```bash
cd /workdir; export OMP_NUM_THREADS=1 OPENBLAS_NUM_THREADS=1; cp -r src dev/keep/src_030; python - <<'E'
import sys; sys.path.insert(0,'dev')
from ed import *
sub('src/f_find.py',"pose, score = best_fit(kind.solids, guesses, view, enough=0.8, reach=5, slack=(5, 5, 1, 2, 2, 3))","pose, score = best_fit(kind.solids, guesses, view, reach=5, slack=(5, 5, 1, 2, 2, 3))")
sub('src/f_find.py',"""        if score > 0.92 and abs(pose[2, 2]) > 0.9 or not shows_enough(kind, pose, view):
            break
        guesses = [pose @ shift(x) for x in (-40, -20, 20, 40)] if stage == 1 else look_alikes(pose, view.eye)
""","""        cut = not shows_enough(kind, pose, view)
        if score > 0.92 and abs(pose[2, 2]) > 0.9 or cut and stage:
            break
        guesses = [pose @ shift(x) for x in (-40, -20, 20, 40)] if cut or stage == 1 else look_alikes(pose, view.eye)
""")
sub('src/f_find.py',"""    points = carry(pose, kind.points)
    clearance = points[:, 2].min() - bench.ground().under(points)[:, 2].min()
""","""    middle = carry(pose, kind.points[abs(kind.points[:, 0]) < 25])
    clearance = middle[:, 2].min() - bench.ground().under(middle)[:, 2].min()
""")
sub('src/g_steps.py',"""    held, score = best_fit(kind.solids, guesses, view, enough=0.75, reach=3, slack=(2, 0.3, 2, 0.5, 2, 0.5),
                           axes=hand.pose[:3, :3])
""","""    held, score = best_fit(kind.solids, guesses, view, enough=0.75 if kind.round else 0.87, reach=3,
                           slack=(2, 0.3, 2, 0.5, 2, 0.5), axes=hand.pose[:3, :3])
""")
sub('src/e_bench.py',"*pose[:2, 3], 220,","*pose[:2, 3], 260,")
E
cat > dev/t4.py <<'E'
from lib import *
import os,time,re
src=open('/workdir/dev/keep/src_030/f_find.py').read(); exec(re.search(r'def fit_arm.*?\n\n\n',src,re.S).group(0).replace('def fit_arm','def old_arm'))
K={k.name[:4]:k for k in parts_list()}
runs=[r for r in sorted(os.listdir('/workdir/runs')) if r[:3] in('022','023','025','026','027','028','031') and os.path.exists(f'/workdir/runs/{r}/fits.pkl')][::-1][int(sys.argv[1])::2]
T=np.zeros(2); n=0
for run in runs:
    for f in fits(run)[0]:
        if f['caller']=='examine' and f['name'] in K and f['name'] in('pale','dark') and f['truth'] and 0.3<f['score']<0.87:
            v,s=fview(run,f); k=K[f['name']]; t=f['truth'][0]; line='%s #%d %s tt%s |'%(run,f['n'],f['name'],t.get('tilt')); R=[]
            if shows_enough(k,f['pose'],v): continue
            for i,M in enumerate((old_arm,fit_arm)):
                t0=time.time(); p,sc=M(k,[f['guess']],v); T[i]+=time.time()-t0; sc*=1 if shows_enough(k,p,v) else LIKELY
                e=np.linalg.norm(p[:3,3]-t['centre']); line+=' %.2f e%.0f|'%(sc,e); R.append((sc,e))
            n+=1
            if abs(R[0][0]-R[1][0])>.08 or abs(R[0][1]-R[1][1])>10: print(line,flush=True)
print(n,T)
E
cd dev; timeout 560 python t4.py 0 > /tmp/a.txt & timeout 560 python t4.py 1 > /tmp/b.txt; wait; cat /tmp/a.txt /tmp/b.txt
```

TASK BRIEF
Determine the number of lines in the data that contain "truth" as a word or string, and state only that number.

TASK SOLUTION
2